Pair Trading with Askari General and Atlas Insurance

The main advantage of trading using opposite Askari General and Atlas Insurance positions is that it hedges away some unsystematic risk. Because of two separate transactions, even if Askari General position performs unexpectedly, Atlas Insurance can make up some of the losses. Pair trading also minimizes risk from directional movements in the market. For example, if an entire industry or sector drops because of unexpected headlines, the short position in Atlas Insurance will offset losses from the drop in Atlas Insurance's long position.

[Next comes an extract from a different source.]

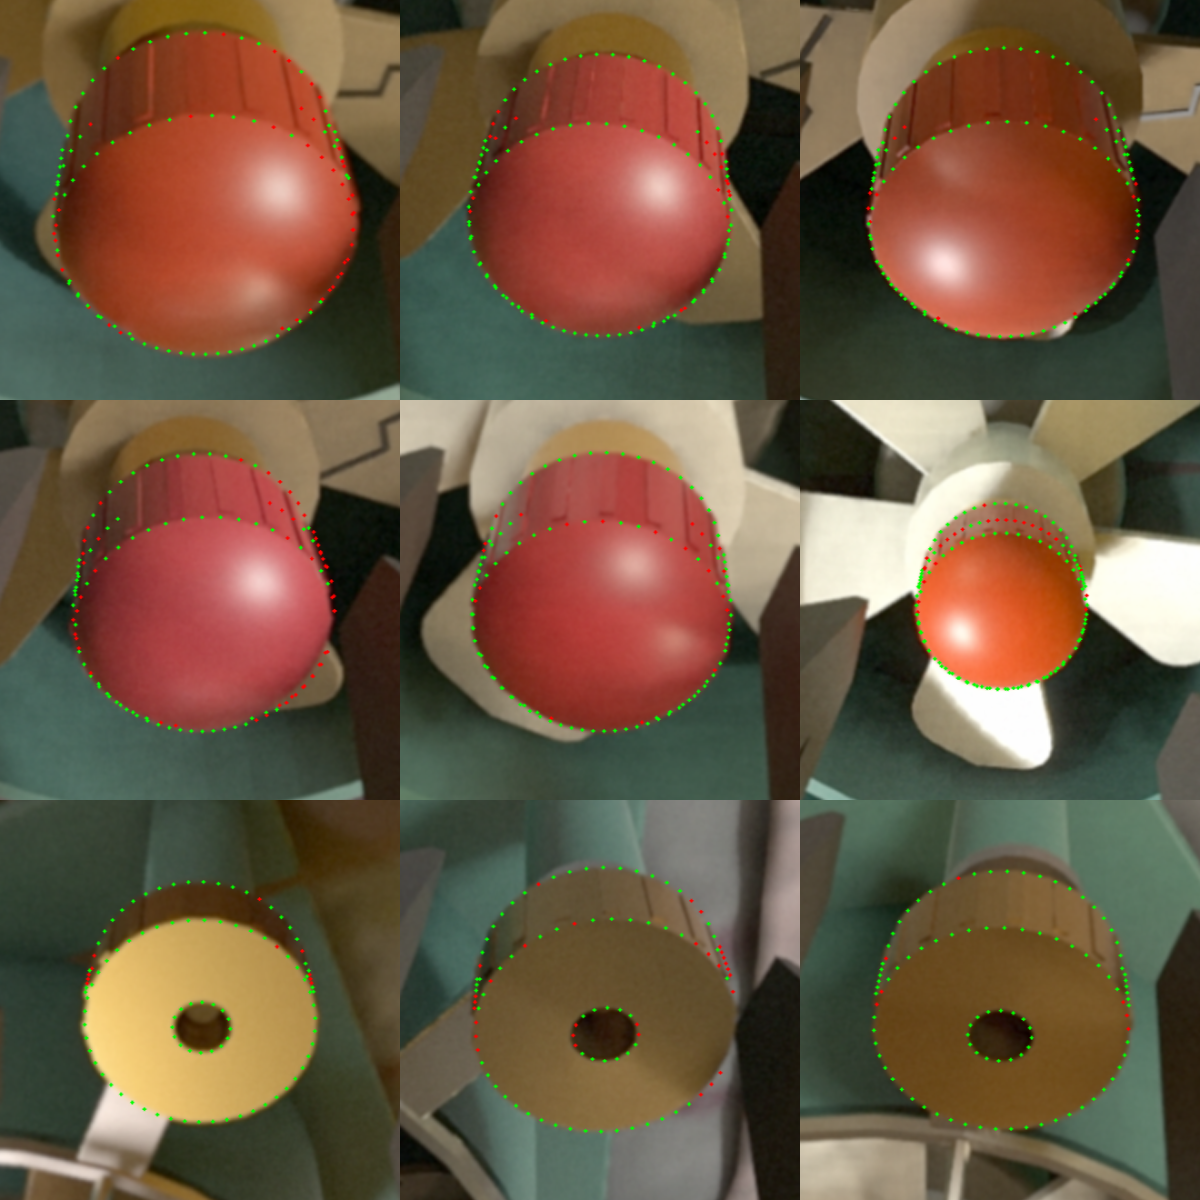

The idea behind Askari General Insurance and Atlas Insurance pairs trading is to make the combined position market-neutral, meaning the overall market's direction will not affect its win or loss (or potential downside or upside). This can be achieved by designing a pairs trade with two highly correlated stocks or equities that operate in a similar space or sector, making it possible to obtain profits through simple and relatively low-risk investment.
Check out your portfolio center.
Note that this page's information should be used as a complementary analysis to find the right mix of equity instruments to add to your existing portfolios or create a brand new portfolio. You can also try the Equity Analysis module to research over 250,000 global equities including funds, stocks and ETFs to find investment opportunities.